Every year Linnaeus University conducts an institutional survey among roughly 25 well-known China experts from the U.S., Europe and Asia (and twice a year on the economic outlook for the forthcoming 18-24 months). Our latest survey was published shortly before Christmas.
Today, I would like to briefly comment on some of the latest survey results that concern China’s financial sector (gradings 10=very high/very good; 1=very low/very poor).

First. Transparency on financial markets is rated at 3.3 which has to be considered really low. By the way, insufficient transparency is often mentioned as one of the main reasons for the recent subprime crisis in the U.S. and to some extent for the European crisis. This fact should be taken seriously in China, too.

Second. Corporate accounting has an unsatisfactory rating as well (December 2011: 4.9). This is the same value as four years earlier. This could be an interesting analytical angle for both Chinese and foreign investors. Further progress is badly needed.

Third. The banking system now receives a grading of only 3.8 for its marketization efforts. This is exactly the same number we noted two years ago.

Forth. The stock market – on the other hand – shows a somewhat more favorable development since 2009 – i.e. from 3.7 to 4.5. However, 4.5 is not good enough either.
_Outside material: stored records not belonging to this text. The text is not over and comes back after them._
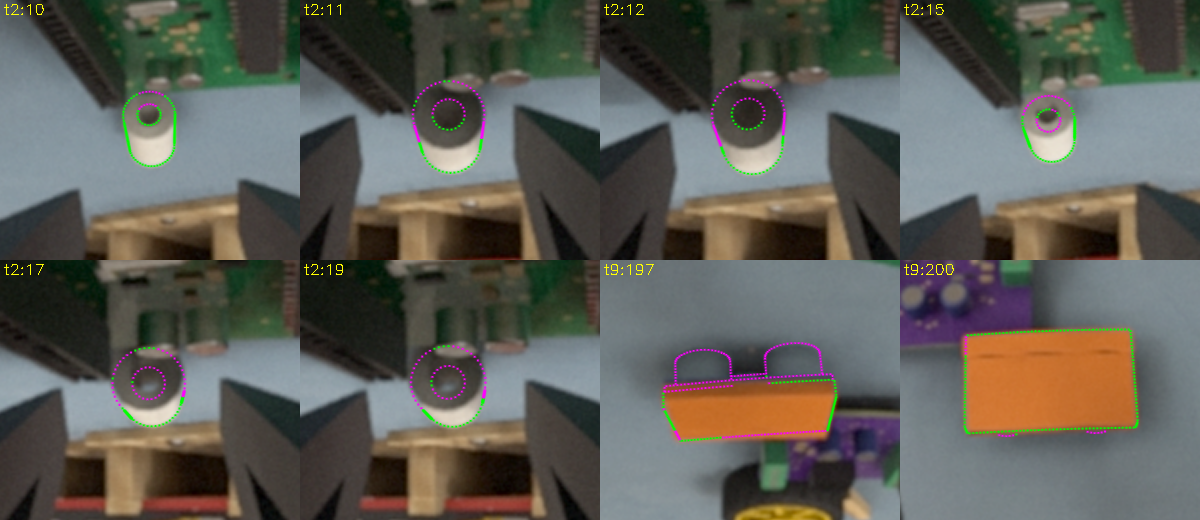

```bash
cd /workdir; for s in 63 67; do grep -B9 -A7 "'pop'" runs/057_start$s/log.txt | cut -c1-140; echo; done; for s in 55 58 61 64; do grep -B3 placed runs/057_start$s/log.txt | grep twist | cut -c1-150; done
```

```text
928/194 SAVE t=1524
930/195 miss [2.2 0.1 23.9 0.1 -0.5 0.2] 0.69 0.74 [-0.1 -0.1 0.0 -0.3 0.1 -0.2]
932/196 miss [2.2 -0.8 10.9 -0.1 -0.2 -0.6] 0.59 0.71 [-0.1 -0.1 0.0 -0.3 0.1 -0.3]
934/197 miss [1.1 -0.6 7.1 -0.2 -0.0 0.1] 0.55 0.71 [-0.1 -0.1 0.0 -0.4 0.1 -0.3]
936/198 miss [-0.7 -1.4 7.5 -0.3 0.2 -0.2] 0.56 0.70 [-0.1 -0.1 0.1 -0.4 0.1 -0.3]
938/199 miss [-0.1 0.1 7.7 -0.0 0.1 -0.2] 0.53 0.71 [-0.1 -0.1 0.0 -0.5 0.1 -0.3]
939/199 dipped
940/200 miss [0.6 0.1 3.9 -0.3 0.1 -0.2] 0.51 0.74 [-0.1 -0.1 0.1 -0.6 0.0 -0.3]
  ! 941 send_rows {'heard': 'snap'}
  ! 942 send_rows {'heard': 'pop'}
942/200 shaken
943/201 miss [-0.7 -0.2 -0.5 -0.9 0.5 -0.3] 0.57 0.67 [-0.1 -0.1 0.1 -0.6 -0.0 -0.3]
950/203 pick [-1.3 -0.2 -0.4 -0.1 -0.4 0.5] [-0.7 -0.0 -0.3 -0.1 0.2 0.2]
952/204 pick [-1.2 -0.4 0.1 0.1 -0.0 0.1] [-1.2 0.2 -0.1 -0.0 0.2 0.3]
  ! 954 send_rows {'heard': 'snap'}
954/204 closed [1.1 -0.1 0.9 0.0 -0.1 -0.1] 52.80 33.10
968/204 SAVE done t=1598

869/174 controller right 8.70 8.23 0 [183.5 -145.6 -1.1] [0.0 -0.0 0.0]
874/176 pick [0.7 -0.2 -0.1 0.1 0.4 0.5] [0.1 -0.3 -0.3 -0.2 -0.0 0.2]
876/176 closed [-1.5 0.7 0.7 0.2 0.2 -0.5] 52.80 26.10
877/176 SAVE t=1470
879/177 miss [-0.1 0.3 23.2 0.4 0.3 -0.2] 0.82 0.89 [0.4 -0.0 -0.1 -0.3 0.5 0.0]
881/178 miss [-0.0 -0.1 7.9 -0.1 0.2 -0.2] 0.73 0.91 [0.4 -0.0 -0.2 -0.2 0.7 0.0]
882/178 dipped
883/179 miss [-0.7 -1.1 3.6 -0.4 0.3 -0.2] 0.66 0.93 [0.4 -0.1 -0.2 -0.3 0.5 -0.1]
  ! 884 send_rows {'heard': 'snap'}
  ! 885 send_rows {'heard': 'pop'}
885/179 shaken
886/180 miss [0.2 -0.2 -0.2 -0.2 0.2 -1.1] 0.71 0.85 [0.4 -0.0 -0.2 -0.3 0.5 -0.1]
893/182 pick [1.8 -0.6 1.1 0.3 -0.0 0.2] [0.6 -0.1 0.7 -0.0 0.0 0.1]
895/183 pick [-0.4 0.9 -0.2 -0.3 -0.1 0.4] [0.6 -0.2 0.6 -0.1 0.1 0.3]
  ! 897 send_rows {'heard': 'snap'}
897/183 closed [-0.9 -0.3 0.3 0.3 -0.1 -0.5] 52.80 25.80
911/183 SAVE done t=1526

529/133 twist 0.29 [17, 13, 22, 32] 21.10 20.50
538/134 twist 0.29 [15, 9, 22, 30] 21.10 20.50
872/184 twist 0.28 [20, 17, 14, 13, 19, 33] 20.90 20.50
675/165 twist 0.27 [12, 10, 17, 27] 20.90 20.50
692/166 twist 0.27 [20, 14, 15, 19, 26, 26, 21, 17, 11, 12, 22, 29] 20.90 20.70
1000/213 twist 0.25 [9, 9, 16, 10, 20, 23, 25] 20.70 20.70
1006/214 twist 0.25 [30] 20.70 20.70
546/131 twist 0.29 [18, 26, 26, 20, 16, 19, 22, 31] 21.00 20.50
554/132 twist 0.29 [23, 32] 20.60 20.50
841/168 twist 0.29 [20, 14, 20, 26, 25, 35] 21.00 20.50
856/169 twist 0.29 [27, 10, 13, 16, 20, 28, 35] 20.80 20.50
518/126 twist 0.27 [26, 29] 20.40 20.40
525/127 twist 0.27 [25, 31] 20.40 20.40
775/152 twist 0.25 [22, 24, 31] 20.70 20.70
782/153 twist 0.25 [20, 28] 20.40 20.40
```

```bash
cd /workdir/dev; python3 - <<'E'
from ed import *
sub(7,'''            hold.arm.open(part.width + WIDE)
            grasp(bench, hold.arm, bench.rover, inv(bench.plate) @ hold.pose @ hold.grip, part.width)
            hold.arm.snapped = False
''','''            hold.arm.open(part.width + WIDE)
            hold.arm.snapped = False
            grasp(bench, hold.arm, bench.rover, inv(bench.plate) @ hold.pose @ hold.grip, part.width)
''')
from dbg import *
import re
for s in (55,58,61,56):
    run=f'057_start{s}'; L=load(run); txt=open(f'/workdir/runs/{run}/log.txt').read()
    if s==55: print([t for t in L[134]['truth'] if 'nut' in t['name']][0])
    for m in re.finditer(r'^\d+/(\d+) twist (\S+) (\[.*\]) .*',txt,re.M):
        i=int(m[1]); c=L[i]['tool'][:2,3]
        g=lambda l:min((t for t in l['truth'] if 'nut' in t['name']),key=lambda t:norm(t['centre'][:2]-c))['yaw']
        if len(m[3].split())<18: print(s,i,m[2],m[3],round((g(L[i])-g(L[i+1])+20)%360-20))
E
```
Fifth. The bond market is also characterized by a slight progress in marketization during the past two years – but only from 3.5 to 4.2.

Conclusion:
This very brief summary of my recent survey clearly indicates that the institutional conditions on and the marketization of Chinese financial markets are still strongly underperforming, with grading levels around 4 (which, however, means all the same that Chinese financial markets need an efficient financial regulation and supervision). I would define these shortcomings in terms of poor allocation of credit resources, insufficient competition, prioritizing of state-owned companies, low volumes for corporate bonds, weak conditions for corporate rating and investment plans, etc. There is a lot of literature (North, Tullock, Levine, etc.) that shows that improved institutions and financial systems favor long-term economic growth.
Making a positive interpretation out of this conclusion would mean that more ambitious improvements in financial institutional and market conditions could make an important contribution to China’s future potential growth.